Court of Appeals of Texas, Tenth District

January 15, 2020

ILHAM K. EL-SALEH AND MOHAMED MOOTI, Appellants
v.
AHMAD ALDIRAWI, Appellee

          From the 85th District Court Brazos County, Texas Trial Court No. 19-000601-CV-85

          Before Chief Justice Gray, Justice Davis, and Justice Neill

          OPINION

          REX D. DAVIS, JUSTICE

         Appellants Ilham K. El-Saleh and Mohamed Mooti appeal the trial court's order granting Appellee Ahmad Aldirawi's motion to dismiss the counterclaim filed by them under the Texas Citizens Participation Act ("TCPA").

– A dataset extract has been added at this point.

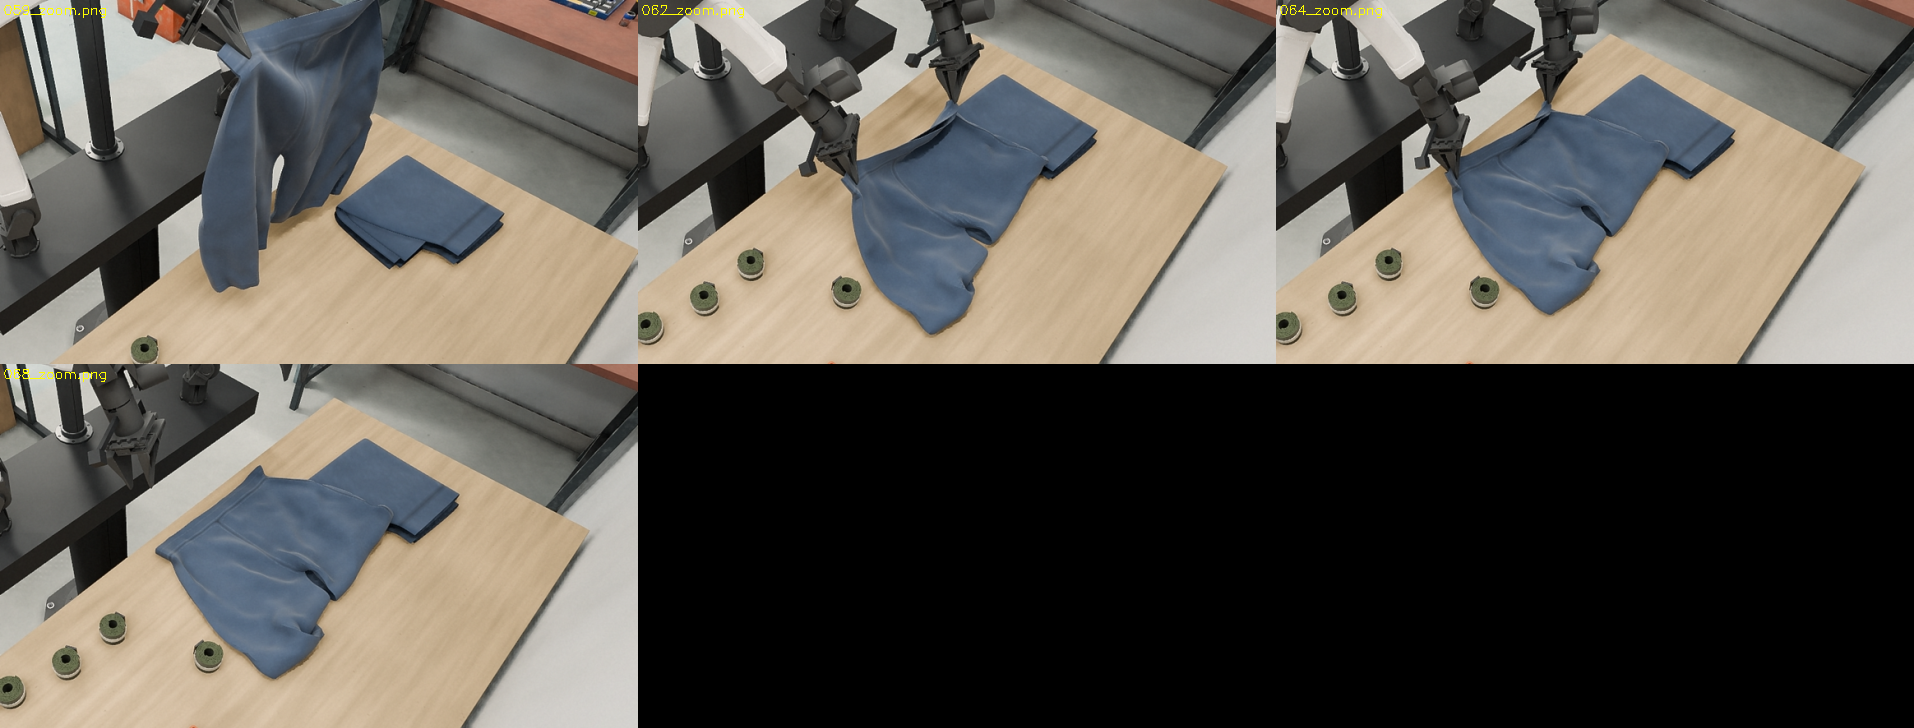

Aldirawi files a motion to dismiss this appeal for lack of jurisdiction asserting that the order being appealed is a non-appealable interlocutory order. El-Saleh and Mooti have responded to the motion to dismiss. We grant Aldirawi's motion and dismiss this appeal for lack of jurisdiction.

         Generally, Texas appellate courts possess jurisdiction only over final judgments. Schlumberger Ltd. v. Rutherford, 472 S.W.3d 881, 886 (Tex. App.-Houston [1st Dist.] 2015, no pet.) (citing Rusk State Hosp. v. Black, 392 S.W.3d 88, 92 (Tex. 2012)). The appellate courts have jurisdiction over an interlocutory appeal only when authorized by statute. CMH Homes v. Perez, 340 S.W.3d 444, 447 (Tex. 2011).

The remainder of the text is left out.